En ce qui concerne la redevabilité, le nouveau Code forestier prévoit des sanctions plus sévères, allant de l’amende à l’emprisonnement. En cas de peine de prison, il est toutefois généralement possible de trouver une solution à l’amiable avec le gouvernement au travers d’une « transaction » : une somme d’un montant supérieur à l’amende peut être versée en supplément pour éviter une peine d’emprisonnement. Il convient de noter qu’il ne s’agit pas ici de corruption ; cette possibilité est prévue dans le Code et ne s’applique pas aux crimes les plus graves (art. 81). La société civile, en cas de transaction, n’est pas informée du montant versé et ne peut donc pas déterminer si celui-ci est véritablement dissuasif.

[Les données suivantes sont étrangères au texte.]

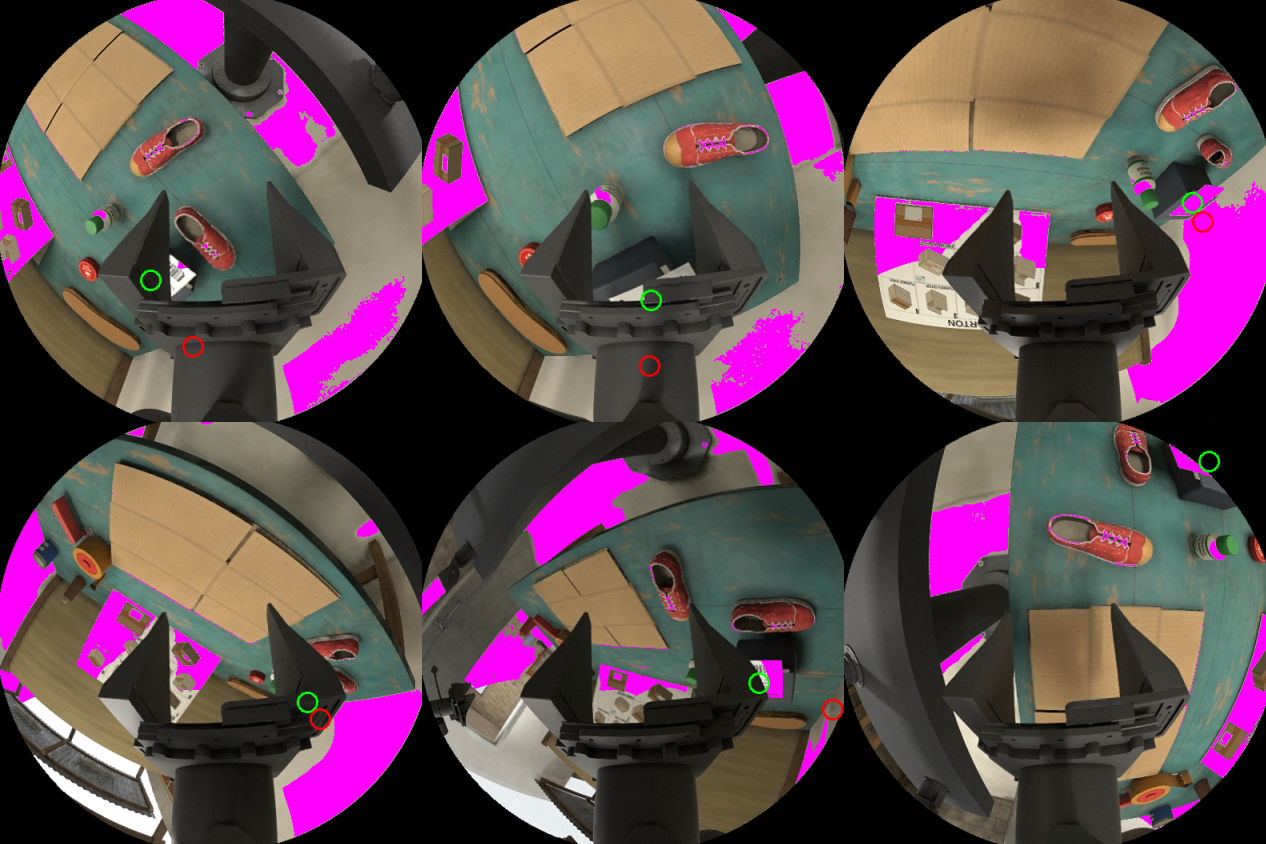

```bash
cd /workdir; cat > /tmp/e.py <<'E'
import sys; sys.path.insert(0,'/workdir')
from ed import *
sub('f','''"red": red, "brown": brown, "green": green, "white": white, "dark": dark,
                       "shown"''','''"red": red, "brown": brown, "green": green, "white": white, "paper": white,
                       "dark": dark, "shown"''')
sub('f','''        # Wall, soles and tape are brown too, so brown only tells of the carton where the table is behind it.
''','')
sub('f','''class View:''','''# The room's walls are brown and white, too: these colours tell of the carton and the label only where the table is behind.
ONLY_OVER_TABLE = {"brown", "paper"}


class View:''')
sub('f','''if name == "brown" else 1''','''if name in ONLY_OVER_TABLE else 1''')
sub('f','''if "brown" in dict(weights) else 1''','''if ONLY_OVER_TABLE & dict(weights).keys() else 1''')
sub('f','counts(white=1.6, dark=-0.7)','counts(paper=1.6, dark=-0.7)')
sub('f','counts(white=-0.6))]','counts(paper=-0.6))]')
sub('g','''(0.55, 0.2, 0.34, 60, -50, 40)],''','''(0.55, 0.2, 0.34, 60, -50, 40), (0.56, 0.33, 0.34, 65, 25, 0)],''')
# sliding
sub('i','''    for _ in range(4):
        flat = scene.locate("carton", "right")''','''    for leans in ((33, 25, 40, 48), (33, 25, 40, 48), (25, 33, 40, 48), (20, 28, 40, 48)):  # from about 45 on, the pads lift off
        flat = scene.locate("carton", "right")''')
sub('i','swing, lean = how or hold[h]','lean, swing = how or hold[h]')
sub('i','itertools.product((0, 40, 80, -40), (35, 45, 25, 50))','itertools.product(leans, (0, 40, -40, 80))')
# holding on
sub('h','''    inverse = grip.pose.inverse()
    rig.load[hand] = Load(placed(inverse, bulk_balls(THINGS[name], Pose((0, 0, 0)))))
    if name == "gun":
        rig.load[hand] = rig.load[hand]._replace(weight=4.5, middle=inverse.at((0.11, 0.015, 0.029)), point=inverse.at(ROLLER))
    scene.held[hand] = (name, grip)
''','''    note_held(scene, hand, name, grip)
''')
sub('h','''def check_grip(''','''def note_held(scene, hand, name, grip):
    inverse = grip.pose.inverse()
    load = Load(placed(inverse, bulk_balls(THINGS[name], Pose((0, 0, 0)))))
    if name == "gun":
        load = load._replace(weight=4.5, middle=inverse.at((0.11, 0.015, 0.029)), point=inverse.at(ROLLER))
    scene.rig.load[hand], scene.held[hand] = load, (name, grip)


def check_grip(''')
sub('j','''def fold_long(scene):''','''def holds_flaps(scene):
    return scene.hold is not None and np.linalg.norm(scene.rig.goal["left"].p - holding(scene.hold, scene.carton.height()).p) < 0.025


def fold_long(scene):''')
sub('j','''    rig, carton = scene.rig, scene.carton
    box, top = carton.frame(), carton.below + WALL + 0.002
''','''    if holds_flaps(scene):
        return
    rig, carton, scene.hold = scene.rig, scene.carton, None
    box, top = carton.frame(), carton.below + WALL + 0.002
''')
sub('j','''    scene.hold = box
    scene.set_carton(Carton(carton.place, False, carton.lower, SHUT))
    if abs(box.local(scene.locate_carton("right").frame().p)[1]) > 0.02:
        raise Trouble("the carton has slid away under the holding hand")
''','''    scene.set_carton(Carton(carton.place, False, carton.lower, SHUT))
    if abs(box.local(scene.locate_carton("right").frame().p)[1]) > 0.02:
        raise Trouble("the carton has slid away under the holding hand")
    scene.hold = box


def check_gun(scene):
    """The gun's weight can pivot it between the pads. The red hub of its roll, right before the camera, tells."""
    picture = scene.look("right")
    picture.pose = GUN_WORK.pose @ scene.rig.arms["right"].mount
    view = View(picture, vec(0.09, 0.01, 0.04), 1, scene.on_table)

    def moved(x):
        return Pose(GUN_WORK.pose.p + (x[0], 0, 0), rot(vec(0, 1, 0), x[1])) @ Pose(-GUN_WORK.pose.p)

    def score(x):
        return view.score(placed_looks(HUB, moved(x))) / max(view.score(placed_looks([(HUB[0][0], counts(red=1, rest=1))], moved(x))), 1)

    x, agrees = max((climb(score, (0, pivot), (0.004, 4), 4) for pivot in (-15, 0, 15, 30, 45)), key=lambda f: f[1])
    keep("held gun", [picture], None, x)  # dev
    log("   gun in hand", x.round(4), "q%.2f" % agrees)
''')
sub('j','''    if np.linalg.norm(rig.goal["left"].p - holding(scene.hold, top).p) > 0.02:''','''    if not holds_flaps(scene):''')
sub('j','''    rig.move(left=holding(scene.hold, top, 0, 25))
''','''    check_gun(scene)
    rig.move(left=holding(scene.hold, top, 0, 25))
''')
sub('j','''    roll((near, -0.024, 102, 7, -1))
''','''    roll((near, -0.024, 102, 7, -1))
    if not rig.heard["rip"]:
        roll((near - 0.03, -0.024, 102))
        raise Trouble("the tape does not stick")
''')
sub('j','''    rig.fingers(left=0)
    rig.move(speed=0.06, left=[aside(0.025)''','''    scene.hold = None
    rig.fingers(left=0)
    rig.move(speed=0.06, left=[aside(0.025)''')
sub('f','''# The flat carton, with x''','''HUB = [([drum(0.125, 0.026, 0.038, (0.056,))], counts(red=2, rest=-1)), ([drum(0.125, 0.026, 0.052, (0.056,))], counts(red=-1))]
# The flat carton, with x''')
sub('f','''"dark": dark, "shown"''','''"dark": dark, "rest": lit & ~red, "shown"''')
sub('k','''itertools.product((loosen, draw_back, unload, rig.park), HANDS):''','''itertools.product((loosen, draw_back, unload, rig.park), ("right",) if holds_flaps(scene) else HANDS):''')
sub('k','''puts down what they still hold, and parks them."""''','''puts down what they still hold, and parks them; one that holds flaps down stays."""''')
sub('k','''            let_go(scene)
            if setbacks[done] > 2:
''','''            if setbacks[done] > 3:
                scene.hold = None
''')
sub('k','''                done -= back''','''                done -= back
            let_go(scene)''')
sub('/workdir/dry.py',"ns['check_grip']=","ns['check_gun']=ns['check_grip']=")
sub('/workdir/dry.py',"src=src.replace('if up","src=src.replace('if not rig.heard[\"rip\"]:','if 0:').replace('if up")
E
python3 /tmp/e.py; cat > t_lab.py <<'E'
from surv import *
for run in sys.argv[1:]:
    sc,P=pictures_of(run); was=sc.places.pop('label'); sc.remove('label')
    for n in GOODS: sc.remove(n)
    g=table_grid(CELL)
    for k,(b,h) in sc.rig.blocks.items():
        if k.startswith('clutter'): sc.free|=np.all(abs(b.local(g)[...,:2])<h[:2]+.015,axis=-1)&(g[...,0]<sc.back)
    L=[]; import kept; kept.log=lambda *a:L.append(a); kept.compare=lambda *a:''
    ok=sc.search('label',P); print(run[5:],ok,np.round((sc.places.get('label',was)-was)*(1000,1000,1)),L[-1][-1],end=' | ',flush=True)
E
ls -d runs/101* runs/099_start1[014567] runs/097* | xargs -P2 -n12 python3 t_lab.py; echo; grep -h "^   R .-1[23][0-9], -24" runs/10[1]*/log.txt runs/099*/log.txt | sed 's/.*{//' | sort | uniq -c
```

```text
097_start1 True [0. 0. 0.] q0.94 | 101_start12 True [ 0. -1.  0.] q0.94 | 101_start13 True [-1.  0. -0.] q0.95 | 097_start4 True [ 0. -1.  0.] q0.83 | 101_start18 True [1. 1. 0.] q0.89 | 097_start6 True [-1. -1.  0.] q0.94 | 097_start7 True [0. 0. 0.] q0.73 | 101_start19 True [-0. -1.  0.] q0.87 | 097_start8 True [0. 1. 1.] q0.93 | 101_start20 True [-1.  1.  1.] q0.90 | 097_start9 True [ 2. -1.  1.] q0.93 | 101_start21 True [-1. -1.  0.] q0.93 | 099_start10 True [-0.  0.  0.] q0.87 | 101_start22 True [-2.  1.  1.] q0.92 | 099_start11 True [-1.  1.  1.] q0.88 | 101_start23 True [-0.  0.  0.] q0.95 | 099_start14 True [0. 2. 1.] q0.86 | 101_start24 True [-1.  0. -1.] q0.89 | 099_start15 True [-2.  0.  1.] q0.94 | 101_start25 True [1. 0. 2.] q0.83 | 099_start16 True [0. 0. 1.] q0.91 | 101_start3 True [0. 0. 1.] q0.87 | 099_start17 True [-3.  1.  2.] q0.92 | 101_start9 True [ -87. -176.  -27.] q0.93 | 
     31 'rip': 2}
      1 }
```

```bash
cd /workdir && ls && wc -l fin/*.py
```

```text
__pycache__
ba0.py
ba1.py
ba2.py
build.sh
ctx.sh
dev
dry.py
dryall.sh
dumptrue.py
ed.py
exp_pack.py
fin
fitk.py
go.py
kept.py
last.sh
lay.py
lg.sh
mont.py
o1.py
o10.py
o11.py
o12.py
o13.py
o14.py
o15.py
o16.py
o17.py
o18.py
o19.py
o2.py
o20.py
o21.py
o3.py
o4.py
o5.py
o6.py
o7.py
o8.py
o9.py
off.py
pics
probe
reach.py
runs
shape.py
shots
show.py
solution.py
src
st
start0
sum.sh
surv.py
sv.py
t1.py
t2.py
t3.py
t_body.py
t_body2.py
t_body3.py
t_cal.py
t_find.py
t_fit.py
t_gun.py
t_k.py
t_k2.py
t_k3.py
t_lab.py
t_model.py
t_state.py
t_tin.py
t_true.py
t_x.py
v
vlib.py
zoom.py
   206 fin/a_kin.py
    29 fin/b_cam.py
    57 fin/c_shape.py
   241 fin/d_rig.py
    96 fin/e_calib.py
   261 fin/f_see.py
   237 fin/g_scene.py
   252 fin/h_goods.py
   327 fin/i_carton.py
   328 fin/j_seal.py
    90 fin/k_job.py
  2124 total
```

Il reste difficile de se prononcer sur l’application pratique des dispositions du Code sans données adéquates de terrain. L’ONG Wild Chimpanzee Foundation a été habilitée à agir en tant qu’observateur indépendant des forêts dans le processus FLEGT, en particulier dans certaines forêts classées du parc national de Taï. Dans ses rapports d’observation indépendante, elle relève divers problèmes, mais note également la volonté du gouvernement de les résoudre. En dehors de cela, on sait peu de choses sur la mise en œuvre de la réglementation forestière.

Au vu de l’incertitude qui plane sur le cadre général, la société civile se garde d’exprimer crainte ou optimisme en ce qui concerne le processus FLEGT, mais elle attend l’élaboration des premières annexes relatives au Système de vérification de la légalité.

Dernière mise à jour réalisée en janvier 2020.